A new model for the formation of essential structures in the cell membrane changes the picture of cellular dynamics
The cell membrane is a busy crossroads. In the life of the cell it plays a crucial role - it allows entry into and exit from the cell. Researchers from the Weizmann Institute of Science, together with scientists from Ben-Gurion University of the Negev and the University of Bremen in Germany, recently overturned the common assumption regarding the formation of "rounded folds" on the membrane, which allow movement in and out. The basic understanding regarding the dynamics in the cell membrane may help, among other things, in the effort to understand how cancer cells receive nutrients or signals, and how they migrate in the body. the study Recently published in the scientific journal Nature Communications..

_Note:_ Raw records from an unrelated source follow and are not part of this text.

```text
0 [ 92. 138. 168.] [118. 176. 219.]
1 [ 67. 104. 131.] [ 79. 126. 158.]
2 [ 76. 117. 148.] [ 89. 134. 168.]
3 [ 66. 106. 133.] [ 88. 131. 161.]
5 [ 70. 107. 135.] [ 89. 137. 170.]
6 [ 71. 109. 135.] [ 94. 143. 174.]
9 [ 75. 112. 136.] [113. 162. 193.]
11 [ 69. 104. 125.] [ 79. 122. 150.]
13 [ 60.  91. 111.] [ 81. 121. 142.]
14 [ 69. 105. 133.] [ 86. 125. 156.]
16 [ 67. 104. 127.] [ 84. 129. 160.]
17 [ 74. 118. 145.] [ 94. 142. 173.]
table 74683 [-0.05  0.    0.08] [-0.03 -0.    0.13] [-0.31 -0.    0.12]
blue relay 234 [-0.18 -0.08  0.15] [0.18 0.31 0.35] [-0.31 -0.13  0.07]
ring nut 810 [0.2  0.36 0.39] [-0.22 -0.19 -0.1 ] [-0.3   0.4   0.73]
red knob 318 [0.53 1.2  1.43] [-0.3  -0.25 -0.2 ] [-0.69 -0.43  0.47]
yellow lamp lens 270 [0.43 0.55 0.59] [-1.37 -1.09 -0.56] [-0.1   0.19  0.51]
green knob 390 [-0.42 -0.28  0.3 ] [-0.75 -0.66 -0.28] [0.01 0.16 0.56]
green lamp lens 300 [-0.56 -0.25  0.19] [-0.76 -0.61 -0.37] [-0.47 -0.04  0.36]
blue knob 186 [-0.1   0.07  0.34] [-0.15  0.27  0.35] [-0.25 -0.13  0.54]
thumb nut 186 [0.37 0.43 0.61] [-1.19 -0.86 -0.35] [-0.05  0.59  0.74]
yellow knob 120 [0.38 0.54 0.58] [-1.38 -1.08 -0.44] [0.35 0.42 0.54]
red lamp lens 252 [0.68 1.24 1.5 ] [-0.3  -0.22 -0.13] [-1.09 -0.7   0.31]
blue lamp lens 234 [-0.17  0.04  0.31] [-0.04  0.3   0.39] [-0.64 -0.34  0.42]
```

Parts of the cell membrane are constantly "remodeling". For example, when the cell needs to receive or deliver "large packages", it does so by creating bubbles near the surface. Actin fibers, which provide structural support to the cell, play a central role in the remodeling process - they break down and reorganize as needed. A characteristic shape of the actin filaments, which appears in preparation for bleb formation, is a rounded cup-shaped fold on the exposed surface of the cell. In the past, the progress of the process of creating the folds was described as pulses, with dynamics similar to that of electrical impulses (pulses). But Prof. Nir Gov from the Department of Chemical Physics at the Weizmann Institute of Science, Dr. Eric Yochelis from Ben-Gurion University, together with Dr. Eric Burnit and Prof. Hans-Ginther Dobreiner from the University of Bremen, re-examined the formation of these structures, and realized that what exists There is no pulse mechanism.
Understanding this mechanism may contribute, among other things, to cancer research, because in some types of cancer the wave dynamics are suppressed or impaired. In addition, cancer cells may use the rounded folds to absorb more nutrients or rearrange their cell membranes, thus migrating through the body more efficiently.
Mathematical simulations conducted in the two Israeli laboratories, and experiments with living cells carried out in Germany, showed that a more appropriate description of the movement of the circular folds is a wave front. This type of dynamic structure, well known to physicists, exists when the cell membrane has two areas that differ in their actin concentration, with a moving front between them. In laboratory experiments, it was proven that the model created by the researchers is able to predict the movement of actin waves on the cell membrane. Unlike other spreading waves, which continue outward, these rounded folds fold inward, toward their point of origin. The collapse to this particular point is necessary for the creation of the final bubble which surrounds and separates the material transferred through the membrane. The new model describes this unique feature - something that none of the previous models did.
Understanding this mechanism may contribute, among other things, to cancer research, because in some types of cancer the wave dynamics are suppressed or impaired. In addition, cancer cells may use the rounded folds to absorb more nutrients or rearrange their cell membranes, thus migrating through the body more efficiently. "Now that we understand these waves better, we may learn how to control their dynamics," says Prof. Gov. And Dr. Yoghelis adds: "Theoretically, we can help identify processes in cancer cells that have so far been overlooked."